By Wendy Knowlton
Is childhood obesity child abuse? Lindsey Murtagh of the Harvard School of Public Health and David S. Ludwig of the Children's Hospital in Boston present their view that obesity constitutes neglect in the July 13 issue of JAMA, The Journal of the American Medical Association. They argue that “improper feeding practices, causing undernourishment and failure to thrive, have long been addressed through the child abuse and neglect framework.” As a result, Murtagh and Ludwig argue that state intervention (i.e. child welfare) "may serve the best interests of many children with life-threatening obesity, comprising the only realistic way to control harmful behaviors."
I was livid when I heard about this report on the news. How can someone make such a statement, especially when the price of healthy food is so high? Is it the fault of parents that milk is five times more expensive than pop? Or that fresh fruit and vegetables are more expensive than packaged, processed foods? How dare they presume to take such a stance? I’m sure with their income they don’t have to worry about feeding their children.
I was, however, talking about this article with someone who works in health care. They did not agree with the outlook taken by Murtagh and Ludwig, but they did understand the frustrations some feel about the situation. Health care workers see children who are morbidly obese and they just want to fix the problem. It is a short leap in their logic then, to force the parents into action. If the parents won’t act, they want the government to intervene. They know the health risks that child is running and they just want others to acknowledge those real and immediate dangers.
It gave me a bit understanding of why these doctors made such a statement. I still don’t agree with it, but I do understand their frustration. To me, however, it is a slippery slope. Do we then stop treating people with respiratory illnesses who smoke? How about people who live with someone who smokes? Do we treat someone who is a runner and has torn a calf muscle? Where is the end of this slope? Are our life styles so impeccable that we can judge the lifestyle of others?

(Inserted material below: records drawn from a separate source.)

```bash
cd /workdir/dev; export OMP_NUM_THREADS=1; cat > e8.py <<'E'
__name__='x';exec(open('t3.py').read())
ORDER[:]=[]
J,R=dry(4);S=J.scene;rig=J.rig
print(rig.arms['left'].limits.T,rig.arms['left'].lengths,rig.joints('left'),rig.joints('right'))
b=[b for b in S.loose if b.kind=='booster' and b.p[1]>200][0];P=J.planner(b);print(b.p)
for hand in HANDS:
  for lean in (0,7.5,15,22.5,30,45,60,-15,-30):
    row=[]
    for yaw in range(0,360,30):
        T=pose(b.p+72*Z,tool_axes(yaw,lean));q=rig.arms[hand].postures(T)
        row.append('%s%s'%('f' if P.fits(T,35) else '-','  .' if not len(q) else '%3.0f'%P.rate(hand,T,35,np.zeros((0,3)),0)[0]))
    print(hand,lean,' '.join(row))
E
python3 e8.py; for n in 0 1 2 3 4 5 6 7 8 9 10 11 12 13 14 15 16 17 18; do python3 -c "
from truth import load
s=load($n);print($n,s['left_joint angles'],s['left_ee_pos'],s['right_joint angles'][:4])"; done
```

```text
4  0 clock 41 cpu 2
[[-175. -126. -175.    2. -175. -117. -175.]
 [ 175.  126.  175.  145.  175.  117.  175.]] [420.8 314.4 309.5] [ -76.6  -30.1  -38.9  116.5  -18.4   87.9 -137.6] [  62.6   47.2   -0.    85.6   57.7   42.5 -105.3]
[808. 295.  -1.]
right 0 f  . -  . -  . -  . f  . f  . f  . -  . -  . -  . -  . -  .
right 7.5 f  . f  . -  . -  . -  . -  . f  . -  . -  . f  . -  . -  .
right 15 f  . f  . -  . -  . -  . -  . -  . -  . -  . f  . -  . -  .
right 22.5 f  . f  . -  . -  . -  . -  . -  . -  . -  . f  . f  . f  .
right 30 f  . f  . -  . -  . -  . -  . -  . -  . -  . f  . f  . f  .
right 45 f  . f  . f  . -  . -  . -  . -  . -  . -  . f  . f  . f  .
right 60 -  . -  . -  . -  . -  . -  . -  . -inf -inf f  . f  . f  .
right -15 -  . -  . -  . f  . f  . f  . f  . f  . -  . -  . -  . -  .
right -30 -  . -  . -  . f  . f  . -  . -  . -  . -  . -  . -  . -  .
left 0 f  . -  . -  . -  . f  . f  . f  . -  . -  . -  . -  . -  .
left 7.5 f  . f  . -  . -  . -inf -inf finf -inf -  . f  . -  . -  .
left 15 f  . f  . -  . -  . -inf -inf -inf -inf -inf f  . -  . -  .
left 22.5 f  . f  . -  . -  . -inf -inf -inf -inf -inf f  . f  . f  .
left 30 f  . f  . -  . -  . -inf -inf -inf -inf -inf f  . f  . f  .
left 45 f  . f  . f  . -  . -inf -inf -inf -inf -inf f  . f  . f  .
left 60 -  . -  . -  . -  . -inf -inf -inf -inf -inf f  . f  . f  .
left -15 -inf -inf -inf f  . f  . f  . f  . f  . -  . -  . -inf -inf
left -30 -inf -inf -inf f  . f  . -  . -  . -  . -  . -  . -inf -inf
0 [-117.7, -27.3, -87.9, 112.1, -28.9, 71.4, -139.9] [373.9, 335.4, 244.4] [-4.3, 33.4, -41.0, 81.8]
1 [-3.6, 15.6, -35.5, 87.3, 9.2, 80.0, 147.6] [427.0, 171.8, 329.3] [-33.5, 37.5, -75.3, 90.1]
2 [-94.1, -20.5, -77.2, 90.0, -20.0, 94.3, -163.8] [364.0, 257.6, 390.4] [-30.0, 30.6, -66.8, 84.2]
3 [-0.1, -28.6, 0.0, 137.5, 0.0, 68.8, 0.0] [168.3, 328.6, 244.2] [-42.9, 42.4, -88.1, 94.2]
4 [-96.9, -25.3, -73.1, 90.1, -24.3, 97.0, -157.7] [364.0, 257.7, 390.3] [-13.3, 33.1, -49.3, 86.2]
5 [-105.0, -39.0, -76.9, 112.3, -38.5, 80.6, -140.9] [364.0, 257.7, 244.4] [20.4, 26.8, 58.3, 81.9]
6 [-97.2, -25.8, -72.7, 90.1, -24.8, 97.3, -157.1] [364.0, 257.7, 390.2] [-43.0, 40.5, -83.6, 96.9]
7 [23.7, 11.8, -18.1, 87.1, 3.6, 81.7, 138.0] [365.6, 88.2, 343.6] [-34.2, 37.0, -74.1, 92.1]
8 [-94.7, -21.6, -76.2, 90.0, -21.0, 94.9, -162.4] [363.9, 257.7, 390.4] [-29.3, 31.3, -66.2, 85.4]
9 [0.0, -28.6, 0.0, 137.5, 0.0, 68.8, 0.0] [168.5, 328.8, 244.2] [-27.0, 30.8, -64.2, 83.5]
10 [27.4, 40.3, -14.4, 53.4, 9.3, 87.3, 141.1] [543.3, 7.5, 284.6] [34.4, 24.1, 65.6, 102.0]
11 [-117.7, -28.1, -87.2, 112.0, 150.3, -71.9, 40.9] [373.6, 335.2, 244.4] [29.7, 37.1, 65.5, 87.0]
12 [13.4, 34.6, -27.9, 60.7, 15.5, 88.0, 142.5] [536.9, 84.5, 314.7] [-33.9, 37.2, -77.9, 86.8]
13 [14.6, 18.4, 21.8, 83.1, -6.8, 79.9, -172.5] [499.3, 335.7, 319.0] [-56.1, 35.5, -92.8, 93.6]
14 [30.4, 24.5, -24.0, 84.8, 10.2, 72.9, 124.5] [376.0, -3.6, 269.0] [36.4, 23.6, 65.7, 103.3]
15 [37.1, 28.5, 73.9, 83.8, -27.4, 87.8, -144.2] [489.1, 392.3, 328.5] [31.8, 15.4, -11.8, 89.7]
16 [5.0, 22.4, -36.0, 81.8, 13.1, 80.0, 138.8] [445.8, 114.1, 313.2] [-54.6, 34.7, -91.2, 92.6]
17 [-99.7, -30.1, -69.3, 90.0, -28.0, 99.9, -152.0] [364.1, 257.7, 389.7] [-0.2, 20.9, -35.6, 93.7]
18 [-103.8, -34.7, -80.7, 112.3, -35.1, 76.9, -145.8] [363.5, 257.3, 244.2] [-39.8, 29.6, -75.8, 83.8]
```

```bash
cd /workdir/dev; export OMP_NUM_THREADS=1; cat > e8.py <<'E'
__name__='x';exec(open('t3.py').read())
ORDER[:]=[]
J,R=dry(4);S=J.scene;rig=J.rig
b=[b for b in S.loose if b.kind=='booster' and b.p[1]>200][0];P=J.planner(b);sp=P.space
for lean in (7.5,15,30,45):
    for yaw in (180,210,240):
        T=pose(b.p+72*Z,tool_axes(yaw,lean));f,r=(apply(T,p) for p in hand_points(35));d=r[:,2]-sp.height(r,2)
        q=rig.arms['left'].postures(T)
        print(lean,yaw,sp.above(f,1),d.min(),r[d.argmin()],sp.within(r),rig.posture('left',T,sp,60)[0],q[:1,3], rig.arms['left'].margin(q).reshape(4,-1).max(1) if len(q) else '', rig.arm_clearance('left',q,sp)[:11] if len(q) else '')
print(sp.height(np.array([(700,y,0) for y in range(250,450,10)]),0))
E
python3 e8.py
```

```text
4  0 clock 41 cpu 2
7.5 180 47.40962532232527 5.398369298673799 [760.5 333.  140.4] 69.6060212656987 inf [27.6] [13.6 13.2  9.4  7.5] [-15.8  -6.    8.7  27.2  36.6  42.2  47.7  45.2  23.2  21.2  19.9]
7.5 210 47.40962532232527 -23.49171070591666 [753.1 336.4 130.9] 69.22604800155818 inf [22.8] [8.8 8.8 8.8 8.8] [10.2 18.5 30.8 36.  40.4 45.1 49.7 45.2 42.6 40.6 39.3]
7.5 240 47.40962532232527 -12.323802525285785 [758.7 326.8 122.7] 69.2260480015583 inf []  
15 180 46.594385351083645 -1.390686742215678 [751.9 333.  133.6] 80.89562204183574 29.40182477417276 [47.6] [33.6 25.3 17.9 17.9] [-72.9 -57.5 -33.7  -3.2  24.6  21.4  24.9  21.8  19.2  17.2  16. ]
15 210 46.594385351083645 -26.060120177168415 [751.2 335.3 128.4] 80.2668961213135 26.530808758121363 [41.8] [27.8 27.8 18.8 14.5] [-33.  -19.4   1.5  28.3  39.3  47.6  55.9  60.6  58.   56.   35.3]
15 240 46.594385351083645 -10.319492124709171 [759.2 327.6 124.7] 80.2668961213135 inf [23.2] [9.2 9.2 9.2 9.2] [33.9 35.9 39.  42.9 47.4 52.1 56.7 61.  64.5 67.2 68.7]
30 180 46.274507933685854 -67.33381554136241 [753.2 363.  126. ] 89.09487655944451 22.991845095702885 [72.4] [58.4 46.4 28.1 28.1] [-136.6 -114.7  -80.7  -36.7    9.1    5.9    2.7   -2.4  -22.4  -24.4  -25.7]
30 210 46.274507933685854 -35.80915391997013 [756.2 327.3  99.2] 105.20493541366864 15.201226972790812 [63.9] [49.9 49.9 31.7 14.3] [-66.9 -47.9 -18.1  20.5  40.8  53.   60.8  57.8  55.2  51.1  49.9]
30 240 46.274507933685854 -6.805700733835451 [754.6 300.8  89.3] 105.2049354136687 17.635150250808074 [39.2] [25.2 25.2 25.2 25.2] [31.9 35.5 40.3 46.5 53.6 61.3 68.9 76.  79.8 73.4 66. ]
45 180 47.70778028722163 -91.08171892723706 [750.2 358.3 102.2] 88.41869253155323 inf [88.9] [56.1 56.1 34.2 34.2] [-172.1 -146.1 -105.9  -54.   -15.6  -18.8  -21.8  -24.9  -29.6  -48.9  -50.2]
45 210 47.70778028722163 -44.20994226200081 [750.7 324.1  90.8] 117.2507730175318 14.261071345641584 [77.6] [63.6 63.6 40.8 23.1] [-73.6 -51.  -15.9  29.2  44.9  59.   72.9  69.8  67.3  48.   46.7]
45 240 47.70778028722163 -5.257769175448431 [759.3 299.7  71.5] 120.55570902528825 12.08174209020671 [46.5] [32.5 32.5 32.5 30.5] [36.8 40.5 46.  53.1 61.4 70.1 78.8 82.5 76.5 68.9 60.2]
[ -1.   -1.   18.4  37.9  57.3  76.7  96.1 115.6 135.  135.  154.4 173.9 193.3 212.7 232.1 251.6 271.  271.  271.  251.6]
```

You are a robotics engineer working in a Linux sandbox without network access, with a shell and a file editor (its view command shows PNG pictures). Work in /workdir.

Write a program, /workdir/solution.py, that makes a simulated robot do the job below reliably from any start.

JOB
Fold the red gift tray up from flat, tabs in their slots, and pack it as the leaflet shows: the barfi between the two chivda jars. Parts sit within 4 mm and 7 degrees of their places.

Childhood obesity is a huge issue. At Family Matters, we support parents and caregivers in living a healthier lifestyle. We offer healthy snacks at our programs. We partner with Public Health to offer programs that provide cooking, freezing, and canning skills. We have an active living program throughout the year where we introduce new physical activities and take advantage of the resources we have in Annapolis County. We encourage breastfeeding and we offer a place at the Annapolis Valley Exhibition for moms to breastfeed their children in comfort and privacy. We do not judge or condemn, but rather support, offer skills and empower families to make healthier choices.
Building happy, healthy families…
Wendy Knowlton is executive director of Family Matters, Annapolis County Family Resource Centre, located in Lawrencetown.